A grey bowl of white chocolate popcorn with red and green sprinkles on a wood table next to a wreath, red plaid linen, white bowl of sprinkles, and red ornaments.

Every baking season, I hit a point where I just can’t look at another bag of sugar. Like, I love baking, we all know this. But at someone who bakes for fun and a living, sometimes, I just want immediate gratification, ya know?

That’s where snack-y things like homemade salted caramel corn or even my Christmas puppy chow come into play. It’s festive and delicious but also comes together quickly. Who cares if you’re a lil wine drunk after baking mini gingerbread cookies all day? There’s nothing to a quick Christmas snack situation!

But this popcorn is one I come to time and again. I started making this recipe in high school when one of my neighbors got me hooked on the stuff. But every year, it’s a go-to snack that everyone loves, and it’s ridiculously easy.

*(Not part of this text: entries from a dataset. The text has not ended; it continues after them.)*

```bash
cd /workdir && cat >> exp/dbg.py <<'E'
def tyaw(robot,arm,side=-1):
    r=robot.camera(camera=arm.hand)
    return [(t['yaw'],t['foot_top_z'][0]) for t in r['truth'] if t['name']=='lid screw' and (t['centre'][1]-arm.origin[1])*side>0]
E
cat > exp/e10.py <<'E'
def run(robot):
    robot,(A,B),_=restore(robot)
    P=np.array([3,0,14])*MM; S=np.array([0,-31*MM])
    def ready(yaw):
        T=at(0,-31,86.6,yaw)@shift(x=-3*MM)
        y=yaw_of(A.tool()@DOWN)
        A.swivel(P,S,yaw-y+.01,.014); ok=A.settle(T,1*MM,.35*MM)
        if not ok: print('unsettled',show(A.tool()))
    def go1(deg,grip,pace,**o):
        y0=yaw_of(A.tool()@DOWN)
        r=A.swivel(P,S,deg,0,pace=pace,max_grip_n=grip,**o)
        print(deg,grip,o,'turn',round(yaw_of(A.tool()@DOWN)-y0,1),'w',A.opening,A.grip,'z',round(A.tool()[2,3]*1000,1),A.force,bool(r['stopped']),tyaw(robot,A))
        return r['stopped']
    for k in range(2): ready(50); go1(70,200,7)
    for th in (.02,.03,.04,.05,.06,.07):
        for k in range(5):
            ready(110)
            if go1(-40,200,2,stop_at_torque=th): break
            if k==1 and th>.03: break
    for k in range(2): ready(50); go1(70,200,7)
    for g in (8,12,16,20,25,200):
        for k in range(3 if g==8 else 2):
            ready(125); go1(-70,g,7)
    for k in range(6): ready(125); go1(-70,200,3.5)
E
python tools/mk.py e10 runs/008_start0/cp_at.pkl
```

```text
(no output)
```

The hardest part of this recipe is tempering the chocolate. Later, I’ll show you how I learned to temper chocolate when I was in pastry school (because spoiler alert, it’s v easy).

Use actual white chocolate

White and brown bowls of popcorn, white chocolate, and holiday sprinkles on a tan counter.

A lot of white choc popcorn recipes use candy melts. There’s nothing wrong with candy melts, it’s just that they’re not actually white chocolate lol. Instead of cacao butter, candy melts are made with vegetable oil.

If you want to make this recipe for real, you’ll need to use tempered white chocolate made with at least 20% cacao butter. I like Ghirardelli, but you can use your fave! And I don’t recommend white chocolate chips, because they seize ridiculously easily. (Ask me how I know this.)

Temper the chocolate

A white bowl of chopped white chocolate on a tan counter.
Melt 3/4 of the white chocolate over a double boiler until it reaches 104-105°F (40-41°C).
A white bowl of melted white chocolate with chopped chocolate on a tan counter.
Remove the bowl from the heat and add the remaining 1/4 of the white chocolate.
A bowl of chocolate with a thermometer showing 86 degrees.
Stir constantly until it reaches 86-87°F (30-31°C). This should take about 5-6 minutes.

If you don’t temper the chocolate, I promise, it won’t set and the corn will end up soggy. So, please don’t skip this step.

Make the popcorn

A white bowl of melted candy melts.
Use the chocolate right away! You don’t want it to harden.
A bowl of popcorn coated with candy melts on a tan table.
Toss the popcorn with the tempered chocolate.
White chocolate popcorn with holiday sprinkles next to a brown bowl of Christmas sprinkles.
Spread the popcorn on a pan & add sprinkles. Let it set.

If you want, you can definitely still use white candy melts instead of chocolate! Just keep in mind, the popcorn will taste more like vanilla.

A grey bowl of white chocolate popcorn with sprinkles on a wood table next to a red plaid linen, wreath, and red ornaments with a dark green background.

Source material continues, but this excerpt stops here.